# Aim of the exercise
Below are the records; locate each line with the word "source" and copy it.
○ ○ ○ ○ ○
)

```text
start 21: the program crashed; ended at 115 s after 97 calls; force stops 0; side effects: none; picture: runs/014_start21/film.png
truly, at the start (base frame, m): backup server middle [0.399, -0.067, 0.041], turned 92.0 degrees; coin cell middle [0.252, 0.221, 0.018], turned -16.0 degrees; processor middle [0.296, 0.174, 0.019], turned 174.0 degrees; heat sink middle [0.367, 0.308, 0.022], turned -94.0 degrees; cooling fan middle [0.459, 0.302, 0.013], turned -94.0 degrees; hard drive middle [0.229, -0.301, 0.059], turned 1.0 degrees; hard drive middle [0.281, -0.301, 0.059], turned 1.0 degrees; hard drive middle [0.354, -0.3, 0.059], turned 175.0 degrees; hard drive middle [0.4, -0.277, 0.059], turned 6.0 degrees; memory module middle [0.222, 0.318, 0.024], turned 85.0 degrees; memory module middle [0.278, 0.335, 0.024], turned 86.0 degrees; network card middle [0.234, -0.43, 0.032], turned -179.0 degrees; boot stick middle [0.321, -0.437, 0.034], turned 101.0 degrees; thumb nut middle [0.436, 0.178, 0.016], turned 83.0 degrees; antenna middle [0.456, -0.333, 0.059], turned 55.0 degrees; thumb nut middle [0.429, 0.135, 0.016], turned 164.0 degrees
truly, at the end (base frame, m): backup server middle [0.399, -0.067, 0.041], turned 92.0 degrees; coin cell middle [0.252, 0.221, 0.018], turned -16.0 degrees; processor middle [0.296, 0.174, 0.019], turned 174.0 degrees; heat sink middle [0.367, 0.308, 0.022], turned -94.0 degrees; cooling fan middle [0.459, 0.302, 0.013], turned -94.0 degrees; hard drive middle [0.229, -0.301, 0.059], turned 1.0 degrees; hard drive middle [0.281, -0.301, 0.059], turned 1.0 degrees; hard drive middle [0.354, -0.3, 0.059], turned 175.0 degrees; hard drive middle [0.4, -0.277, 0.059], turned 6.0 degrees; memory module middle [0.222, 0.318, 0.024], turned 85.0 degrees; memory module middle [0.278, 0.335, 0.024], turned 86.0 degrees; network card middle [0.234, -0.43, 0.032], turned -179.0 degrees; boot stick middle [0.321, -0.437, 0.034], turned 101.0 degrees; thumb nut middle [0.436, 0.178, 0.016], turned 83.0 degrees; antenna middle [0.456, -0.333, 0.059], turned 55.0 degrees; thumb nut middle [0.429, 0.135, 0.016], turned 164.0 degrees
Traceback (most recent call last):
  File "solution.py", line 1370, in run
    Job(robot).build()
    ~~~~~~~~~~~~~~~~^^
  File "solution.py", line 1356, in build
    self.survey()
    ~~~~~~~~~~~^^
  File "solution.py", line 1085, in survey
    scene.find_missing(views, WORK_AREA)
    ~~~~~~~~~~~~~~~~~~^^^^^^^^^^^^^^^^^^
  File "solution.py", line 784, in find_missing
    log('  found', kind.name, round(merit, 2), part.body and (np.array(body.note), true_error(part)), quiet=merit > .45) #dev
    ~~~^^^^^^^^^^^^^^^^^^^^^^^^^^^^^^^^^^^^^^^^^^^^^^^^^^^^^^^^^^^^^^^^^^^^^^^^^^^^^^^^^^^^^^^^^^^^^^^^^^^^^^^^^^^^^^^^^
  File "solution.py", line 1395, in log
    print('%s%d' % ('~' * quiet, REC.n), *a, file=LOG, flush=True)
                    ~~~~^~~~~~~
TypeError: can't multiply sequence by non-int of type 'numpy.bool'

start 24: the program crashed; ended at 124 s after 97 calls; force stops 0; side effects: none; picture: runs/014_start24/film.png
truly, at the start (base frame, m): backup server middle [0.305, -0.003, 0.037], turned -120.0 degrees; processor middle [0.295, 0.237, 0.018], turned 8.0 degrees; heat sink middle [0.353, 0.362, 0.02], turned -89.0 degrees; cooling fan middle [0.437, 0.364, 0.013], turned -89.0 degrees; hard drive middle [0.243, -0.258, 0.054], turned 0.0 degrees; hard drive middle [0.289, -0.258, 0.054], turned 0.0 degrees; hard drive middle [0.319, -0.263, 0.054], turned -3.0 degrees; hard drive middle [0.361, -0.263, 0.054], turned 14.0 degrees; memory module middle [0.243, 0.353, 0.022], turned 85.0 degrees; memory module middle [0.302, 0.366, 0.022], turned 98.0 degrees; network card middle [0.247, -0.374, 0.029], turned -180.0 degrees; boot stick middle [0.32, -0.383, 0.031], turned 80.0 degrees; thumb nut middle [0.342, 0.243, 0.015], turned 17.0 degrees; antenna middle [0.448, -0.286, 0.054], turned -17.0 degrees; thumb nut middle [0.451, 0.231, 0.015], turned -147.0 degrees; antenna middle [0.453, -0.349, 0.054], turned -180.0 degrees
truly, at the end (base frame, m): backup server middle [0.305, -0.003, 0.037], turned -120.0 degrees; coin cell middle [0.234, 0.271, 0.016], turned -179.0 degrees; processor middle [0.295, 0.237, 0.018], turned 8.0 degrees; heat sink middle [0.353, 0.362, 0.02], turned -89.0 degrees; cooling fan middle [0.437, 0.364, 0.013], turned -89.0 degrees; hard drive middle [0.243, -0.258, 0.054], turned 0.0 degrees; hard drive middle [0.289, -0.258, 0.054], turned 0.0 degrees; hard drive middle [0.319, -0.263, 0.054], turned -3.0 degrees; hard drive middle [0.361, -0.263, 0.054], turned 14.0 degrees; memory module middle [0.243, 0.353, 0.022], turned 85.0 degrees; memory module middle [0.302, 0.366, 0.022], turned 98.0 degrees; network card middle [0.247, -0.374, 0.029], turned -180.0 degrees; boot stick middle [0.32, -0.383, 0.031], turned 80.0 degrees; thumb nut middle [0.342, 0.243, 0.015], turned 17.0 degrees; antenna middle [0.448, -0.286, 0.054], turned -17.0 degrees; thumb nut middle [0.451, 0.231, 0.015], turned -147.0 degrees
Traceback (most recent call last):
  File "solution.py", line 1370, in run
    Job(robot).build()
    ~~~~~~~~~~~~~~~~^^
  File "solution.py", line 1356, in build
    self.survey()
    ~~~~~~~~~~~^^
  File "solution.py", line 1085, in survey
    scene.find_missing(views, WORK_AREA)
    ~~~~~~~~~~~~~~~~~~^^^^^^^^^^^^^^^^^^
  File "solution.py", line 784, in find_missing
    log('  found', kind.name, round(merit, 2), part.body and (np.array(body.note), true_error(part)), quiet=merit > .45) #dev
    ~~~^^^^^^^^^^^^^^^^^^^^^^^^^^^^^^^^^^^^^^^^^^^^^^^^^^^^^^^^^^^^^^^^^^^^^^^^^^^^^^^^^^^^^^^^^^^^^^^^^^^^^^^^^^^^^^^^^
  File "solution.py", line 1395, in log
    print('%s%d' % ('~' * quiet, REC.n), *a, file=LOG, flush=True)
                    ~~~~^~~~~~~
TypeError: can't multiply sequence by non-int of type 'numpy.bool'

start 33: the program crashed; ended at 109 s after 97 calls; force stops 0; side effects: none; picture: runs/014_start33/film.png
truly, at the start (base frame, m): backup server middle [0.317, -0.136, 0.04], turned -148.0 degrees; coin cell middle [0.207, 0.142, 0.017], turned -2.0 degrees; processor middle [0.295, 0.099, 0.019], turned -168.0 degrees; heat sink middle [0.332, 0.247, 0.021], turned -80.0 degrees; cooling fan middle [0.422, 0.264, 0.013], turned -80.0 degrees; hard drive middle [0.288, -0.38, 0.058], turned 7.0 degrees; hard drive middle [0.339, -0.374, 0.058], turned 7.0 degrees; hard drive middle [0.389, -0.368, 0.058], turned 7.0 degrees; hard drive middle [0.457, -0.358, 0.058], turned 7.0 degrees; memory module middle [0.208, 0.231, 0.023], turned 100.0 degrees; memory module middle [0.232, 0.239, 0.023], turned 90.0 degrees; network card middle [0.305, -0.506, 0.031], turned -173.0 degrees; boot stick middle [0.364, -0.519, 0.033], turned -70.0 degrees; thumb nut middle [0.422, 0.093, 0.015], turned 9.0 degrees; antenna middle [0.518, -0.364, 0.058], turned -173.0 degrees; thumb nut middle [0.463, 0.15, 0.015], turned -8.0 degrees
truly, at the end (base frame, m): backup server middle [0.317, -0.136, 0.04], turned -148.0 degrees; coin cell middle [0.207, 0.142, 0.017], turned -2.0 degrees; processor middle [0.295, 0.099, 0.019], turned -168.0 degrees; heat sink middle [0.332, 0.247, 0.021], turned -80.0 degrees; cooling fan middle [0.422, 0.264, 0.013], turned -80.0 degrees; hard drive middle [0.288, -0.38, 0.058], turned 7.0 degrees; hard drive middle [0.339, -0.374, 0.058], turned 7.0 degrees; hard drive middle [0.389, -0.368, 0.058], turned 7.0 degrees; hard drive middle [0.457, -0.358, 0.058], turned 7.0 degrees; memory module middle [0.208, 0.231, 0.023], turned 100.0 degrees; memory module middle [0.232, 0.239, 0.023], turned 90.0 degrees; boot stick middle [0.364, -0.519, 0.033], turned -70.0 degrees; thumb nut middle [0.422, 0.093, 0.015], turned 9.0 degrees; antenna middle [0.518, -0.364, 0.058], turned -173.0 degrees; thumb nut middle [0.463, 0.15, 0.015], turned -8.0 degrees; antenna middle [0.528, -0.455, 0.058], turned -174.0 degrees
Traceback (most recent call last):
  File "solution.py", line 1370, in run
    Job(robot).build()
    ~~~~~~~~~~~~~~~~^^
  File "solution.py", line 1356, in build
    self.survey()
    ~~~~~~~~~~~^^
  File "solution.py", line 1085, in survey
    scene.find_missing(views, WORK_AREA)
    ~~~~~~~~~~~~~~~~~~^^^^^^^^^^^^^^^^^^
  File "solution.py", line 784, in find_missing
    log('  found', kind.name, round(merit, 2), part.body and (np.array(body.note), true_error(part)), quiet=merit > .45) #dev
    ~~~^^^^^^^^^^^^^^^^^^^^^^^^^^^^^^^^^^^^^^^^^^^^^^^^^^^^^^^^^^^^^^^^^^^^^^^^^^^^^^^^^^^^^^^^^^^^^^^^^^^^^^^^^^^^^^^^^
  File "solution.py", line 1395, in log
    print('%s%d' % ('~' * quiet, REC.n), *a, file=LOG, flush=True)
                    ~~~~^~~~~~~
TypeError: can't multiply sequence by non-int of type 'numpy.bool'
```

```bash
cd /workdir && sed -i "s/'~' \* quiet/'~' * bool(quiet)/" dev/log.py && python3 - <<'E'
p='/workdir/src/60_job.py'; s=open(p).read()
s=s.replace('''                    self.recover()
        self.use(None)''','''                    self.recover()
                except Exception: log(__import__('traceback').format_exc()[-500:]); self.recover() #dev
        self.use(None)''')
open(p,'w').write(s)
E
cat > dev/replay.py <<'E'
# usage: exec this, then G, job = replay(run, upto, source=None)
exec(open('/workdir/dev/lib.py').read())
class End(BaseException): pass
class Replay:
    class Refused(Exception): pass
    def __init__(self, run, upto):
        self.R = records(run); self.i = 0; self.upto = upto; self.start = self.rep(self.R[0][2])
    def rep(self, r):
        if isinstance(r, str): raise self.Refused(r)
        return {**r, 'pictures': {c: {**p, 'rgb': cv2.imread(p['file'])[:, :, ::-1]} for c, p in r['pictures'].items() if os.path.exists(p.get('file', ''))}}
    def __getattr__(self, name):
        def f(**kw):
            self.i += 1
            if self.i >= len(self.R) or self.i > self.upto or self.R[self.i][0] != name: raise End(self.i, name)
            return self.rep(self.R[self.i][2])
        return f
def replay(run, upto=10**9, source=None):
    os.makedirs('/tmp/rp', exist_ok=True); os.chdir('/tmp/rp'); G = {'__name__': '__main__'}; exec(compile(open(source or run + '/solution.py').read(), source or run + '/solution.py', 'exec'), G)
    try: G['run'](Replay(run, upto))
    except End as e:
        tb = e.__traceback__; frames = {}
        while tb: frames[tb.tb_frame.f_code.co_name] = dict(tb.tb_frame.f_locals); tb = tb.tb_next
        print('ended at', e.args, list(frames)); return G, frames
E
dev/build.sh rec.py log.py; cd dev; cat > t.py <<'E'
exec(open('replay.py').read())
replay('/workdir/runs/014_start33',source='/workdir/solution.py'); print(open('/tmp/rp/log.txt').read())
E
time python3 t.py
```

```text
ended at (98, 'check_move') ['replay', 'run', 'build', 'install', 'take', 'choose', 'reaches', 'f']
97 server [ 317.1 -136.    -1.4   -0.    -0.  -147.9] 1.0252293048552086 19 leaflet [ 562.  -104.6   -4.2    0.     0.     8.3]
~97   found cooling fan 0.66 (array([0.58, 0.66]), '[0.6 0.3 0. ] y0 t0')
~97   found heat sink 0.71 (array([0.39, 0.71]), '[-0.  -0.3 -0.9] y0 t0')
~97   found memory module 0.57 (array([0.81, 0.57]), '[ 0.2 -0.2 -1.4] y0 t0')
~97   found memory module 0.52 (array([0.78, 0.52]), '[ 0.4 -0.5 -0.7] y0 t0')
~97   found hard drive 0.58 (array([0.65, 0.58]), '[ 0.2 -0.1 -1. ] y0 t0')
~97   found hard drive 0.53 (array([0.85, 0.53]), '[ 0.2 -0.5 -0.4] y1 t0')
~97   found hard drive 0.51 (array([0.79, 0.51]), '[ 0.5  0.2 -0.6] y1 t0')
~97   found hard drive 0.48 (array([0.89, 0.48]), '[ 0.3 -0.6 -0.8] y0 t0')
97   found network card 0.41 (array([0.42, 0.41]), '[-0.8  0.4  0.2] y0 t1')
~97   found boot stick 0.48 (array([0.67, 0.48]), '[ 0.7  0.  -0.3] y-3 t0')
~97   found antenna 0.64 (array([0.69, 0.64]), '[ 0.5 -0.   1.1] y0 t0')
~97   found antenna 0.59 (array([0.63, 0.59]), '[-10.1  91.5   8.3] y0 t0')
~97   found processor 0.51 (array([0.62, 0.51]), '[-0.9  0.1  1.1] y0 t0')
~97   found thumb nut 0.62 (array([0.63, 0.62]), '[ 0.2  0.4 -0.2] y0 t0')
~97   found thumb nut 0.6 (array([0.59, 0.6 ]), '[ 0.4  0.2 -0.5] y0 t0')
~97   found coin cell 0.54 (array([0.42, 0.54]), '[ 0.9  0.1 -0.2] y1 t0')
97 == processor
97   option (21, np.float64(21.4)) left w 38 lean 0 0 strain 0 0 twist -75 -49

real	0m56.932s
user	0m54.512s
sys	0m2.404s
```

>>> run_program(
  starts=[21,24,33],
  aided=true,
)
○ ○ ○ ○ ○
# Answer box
# usage: exec this, then G, job = replay(run, upto, source=None)
def replay(run, upto=10**9, source=None):
    os.makedirs('/tmp/rp', exist_ok=True); os.chdir('/tmp/rp'); G = {'__name__': '__main__'}; exec(compile(open(source or run + '/solution.py').read(), source or run + '/solution.py', 'exec'), G)
replay('/workdir/runs/014_start33',source='/workdir/solution.py'); print(open('/tmp/rp/log.txt').read())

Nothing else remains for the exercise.